Unless you are living under a rock, you've probably heard that the Reserve Bank cut its interest rate this week. Perhaps you watched a live television cross from outside the Reserve Bank's Martin Place headquarters as the decision was announced at 2.30pm. Perhaps you tuned in for a moment-by-moment analysis by some flashy looking economist for one of the major banks.

Despite the fact that only one in three households has a mortgage, we in the media are obsessed with interest rates. Don't get me wrong, I make a good living out of it. And interest rate settings are important because they determine a wide range of business and investment decisions and hence the future path of the economy. And for the one in three families with mortgages, interest rates do matter, as they do for everyone with money in a bank savings account who will watch their interest earnings dwindle.

But interest rates aren't the only economic feeding frenzy for the media. National account figures, also released this week, also attract a lot of coverage. And so non-rock-dwellers will also probably know the value of our economic output grew quite strongly in the September quarter, up 1 per cent. This is important knowledge for economic policy makers who can match it up against their own forecasts for how the economy should be tracking and adjust their expectations accordingly.

But how much value can the average Australian derive from knowing the precise change in the value of aggregate economic activity in the three-month period from July to September?
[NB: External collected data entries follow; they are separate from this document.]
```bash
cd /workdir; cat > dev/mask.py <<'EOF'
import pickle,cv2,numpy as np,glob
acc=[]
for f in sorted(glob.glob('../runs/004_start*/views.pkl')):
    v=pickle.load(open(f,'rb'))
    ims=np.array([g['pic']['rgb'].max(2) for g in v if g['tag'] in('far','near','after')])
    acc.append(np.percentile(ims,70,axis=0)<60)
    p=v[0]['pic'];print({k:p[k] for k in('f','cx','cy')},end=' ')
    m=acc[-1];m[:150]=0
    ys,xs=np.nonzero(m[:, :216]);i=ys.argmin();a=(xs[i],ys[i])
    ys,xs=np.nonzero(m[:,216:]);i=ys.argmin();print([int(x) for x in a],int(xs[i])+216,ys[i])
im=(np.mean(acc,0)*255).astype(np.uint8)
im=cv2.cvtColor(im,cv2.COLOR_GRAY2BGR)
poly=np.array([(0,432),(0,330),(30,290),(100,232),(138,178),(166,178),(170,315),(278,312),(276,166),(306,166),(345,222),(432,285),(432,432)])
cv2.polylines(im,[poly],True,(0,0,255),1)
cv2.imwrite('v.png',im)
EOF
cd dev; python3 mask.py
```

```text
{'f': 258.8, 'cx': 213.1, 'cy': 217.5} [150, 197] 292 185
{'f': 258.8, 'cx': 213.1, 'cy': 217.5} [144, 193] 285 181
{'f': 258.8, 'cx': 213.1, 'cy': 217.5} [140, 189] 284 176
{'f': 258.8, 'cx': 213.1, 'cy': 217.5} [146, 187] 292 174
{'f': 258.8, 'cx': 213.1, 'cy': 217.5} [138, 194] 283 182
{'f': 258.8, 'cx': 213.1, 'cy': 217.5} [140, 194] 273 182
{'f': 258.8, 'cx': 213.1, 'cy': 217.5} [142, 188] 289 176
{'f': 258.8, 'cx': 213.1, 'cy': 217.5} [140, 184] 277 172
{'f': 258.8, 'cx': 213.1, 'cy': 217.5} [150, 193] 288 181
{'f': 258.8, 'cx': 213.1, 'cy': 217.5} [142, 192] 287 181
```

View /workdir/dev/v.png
I don't know if you noticed, but it's December already.

Did we get sicker? Did we get smarter? Were we happy with our jobs? Did the income go to the poor or the rich? How much of our non-renewable natural resources did we use up to get that income? The national accounts are mute on these interesting topics.

To understand why economic reports receive such media attention, and why other more interesting questions go frequently unanswered, it pays to understand the unique incentive structure around the release of economic data.
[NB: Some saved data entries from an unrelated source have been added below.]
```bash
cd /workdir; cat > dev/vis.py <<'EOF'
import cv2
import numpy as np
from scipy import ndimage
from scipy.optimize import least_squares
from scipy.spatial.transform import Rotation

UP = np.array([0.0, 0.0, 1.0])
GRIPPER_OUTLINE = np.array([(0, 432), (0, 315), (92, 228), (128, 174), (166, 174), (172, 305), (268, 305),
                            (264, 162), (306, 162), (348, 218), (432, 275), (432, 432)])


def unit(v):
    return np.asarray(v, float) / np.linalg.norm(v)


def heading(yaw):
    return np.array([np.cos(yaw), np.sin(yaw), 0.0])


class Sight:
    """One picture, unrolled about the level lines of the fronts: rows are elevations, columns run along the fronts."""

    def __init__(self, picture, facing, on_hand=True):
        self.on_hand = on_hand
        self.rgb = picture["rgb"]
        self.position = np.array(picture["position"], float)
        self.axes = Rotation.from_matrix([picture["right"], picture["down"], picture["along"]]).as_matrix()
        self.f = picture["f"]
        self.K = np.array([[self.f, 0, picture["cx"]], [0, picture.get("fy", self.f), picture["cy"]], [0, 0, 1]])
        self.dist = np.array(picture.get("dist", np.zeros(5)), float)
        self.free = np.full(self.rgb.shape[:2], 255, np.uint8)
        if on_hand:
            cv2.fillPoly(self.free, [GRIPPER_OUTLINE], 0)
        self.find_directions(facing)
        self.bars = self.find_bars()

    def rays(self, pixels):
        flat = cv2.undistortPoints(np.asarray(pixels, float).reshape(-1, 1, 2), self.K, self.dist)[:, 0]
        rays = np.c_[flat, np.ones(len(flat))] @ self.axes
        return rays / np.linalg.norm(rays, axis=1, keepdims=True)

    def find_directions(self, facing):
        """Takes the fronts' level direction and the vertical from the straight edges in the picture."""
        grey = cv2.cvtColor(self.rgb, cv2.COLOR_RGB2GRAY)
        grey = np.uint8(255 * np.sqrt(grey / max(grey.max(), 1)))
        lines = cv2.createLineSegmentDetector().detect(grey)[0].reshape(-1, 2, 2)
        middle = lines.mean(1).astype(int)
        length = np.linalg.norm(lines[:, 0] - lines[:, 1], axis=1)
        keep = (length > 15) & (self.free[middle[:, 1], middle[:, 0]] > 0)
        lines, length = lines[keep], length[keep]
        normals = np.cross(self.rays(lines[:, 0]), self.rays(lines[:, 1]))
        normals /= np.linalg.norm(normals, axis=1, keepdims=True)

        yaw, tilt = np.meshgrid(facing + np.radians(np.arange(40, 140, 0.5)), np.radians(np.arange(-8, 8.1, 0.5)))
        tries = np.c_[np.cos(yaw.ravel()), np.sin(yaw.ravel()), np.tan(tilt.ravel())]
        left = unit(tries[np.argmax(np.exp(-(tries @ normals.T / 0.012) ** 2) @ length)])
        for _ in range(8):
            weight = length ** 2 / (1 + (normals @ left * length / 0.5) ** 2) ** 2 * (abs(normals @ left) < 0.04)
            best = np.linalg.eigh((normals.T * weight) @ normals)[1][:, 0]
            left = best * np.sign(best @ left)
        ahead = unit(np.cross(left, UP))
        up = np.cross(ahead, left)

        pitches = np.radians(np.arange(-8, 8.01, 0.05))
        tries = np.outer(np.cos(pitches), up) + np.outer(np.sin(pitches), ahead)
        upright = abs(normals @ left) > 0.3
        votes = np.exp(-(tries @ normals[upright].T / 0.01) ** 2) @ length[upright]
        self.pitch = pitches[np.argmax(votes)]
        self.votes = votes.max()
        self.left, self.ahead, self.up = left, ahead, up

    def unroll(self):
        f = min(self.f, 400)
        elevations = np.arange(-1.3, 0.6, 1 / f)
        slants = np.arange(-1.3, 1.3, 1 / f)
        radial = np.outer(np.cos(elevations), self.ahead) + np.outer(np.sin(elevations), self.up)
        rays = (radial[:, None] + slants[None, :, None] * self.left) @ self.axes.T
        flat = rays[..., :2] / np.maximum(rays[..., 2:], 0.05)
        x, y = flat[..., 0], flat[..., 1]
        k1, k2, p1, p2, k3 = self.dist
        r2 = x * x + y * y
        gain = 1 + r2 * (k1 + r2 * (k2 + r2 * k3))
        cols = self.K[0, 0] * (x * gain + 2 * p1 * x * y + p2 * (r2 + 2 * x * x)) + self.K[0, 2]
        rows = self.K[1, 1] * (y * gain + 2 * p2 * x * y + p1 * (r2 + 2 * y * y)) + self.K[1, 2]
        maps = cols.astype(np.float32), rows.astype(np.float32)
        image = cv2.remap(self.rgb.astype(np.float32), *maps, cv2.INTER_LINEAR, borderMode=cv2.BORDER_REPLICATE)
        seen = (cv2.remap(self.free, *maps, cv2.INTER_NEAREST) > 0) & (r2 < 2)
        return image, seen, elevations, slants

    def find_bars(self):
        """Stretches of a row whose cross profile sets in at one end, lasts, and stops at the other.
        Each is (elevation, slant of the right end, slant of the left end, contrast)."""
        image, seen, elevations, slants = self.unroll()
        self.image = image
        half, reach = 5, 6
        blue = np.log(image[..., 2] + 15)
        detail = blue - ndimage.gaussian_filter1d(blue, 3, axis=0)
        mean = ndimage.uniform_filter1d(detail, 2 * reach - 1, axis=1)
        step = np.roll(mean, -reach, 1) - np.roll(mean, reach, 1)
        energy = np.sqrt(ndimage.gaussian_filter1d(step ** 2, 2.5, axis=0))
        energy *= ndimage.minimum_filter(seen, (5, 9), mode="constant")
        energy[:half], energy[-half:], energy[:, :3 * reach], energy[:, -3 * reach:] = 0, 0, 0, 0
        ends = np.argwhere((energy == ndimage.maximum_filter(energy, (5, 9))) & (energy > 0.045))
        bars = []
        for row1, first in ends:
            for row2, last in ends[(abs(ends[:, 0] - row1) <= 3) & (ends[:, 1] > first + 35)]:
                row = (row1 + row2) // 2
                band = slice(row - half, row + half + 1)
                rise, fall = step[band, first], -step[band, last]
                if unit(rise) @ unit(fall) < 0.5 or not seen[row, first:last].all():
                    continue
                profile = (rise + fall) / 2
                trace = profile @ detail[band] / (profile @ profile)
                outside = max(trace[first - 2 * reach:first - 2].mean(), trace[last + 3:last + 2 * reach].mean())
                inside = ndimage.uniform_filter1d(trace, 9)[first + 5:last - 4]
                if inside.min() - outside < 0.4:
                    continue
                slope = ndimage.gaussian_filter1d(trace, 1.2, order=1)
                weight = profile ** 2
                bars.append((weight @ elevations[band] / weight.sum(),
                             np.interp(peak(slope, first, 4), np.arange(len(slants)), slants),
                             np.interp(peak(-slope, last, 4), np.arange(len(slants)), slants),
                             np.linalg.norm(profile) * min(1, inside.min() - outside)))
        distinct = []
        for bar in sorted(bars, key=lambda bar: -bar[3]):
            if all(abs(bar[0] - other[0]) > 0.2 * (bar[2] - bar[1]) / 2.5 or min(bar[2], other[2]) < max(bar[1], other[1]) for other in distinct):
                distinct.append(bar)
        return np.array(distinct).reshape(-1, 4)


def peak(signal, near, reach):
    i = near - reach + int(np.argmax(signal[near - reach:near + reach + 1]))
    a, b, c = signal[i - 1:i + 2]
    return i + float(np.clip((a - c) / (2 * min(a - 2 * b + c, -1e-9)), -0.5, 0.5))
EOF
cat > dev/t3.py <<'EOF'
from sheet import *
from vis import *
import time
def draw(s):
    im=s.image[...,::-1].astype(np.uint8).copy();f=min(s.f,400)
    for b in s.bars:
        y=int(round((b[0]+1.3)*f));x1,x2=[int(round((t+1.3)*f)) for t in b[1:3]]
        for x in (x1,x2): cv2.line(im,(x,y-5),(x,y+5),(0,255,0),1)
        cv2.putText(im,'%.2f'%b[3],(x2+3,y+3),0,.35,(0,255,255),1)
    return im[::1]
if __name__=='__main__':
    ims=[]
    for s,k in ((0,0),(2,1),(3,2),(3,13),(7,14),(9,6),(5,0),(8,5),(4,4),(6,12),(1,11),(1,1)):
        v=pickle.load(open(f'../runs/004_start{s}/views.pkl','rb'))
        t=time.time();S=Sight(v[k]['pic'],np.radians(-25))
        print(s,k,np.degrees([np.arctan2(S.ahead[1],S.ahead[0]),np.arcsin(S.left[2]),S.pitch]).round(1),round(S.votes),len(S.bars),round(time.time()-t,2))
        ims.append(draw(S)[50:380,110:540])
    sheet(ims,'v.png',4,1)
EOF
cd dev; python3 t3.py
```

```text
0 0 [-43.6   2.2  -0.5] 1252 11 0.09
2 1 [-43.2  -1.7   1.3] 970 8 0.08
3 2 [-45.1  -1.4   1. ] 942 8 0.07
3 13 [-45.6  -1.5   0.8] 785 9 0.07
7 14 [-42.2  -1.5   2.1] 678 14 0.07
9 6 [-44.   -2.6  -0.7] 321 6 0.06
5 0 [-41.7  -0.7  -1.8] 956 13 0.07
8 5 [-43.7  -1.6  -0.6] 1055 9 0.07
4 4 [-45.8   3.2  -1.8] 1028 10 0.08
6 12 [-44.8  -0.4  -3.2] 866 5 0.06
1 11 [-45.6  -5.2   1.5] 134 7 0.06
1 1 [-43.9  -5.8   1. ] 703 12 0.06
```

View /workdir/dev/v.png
The simple truth is that there are people who make money out of knowing such news. Share traders decide whether to buy or sell stocks in particular companies depending on their exposure to interest rate movements, for instance retail or home building stocks. Foreign currency traders also make decisions on the back of new data releases, depending on whether they think the Australian dollar will rise or fall after it.

All banks and financial institutions employ a team of economists to advise their clients and internal trading desks on the implications of economic news on various investments, including shares, currencies, bonds and property.

It just so turns out that a good way for banks to advertise their expertise to potential clients is to have their economists appear on television, radio and quoted in newspapers.

And it just so happens that newspapers, television and radio stations need such ''talent'' to fill air time and provide commentary on recent events.

And so there is a mutually beneficial industry built around the reporting of economic news. Private sector economists get to advertise their wares to a wide audience, and media companies get free content. Win win. Except for you, dear reader, who couldn't give a stuff.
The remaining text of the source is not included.